Chaplin or Leibniz ?


Before I do proofs via the 3-step mathematical induction, the classic Charlie Chaplin movie clip often comes to my mind. It nudges me to seek better ways. For example, to prove

(k+1)(1^k+2^k+3^k+\dots+n^k)<(n+1)^{k+1}, \quad k, n \in N^+,

Instead of applying the 3-step mathematical induction, let us look at Fig. 1.

Screen Shot 2017-07-07 at 6.44.28 PM.png

Fig. 1

If A denotes the total area of the blue rectangles, Fig.1 shows

A=1\cdot 1^k+1\cdot 2^k+1\cdot 3^k+\dots+1\cdot n^k = 1^k+2^k+3^k+\dots+n^k.

It also shows that

A < the  area under the curve x^k = \int\limits_{0}^{n+1}x^k\; dx.

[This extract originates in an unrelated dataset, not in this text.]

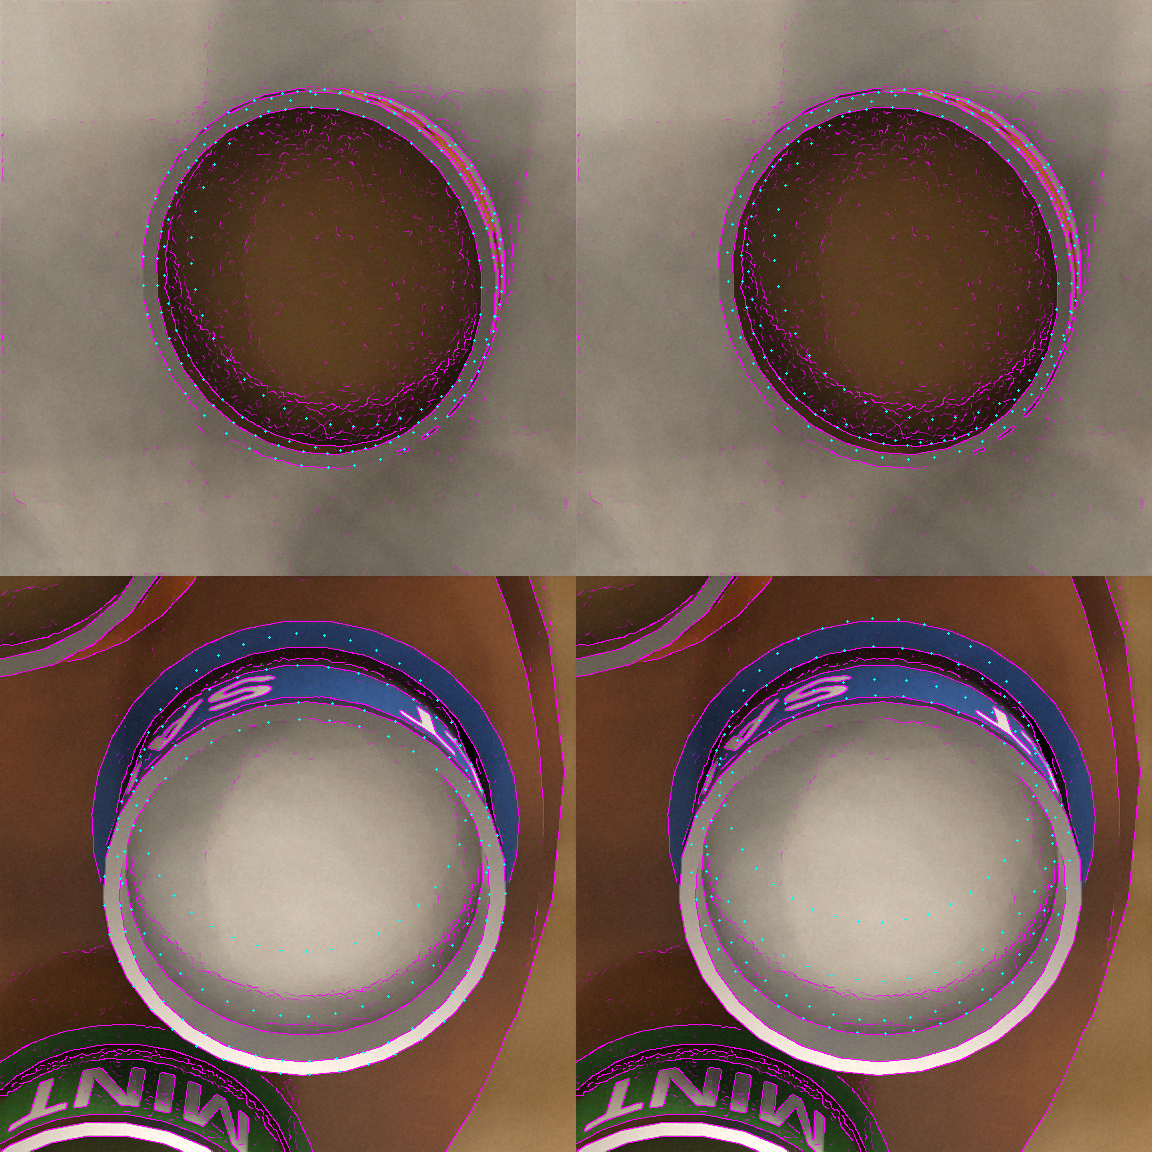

By the fundamental theorem of calculus,

\int\limits_{0}^{n+1}x^k\;dx = \frac{x^{k+1}}{k+1}\bigg|_{0}^{n+1}=\frac{(n+1)^{k+1}}{k+1}.


1^k+2^k+3^k+\dots+n^k < \frac{(n+1)^{k+1}}{k+1},


(k+1)(1^k+2^k+3^k+\dots+n^k)<(n+1)^{k+1}, \quad\quad k, n \in N^+.

This proof suggests another inequality:

(k+1)(1^k+2^k+3^k+\dots+n^k)>n^{k+1}, \quad\quad k, n \in N^+.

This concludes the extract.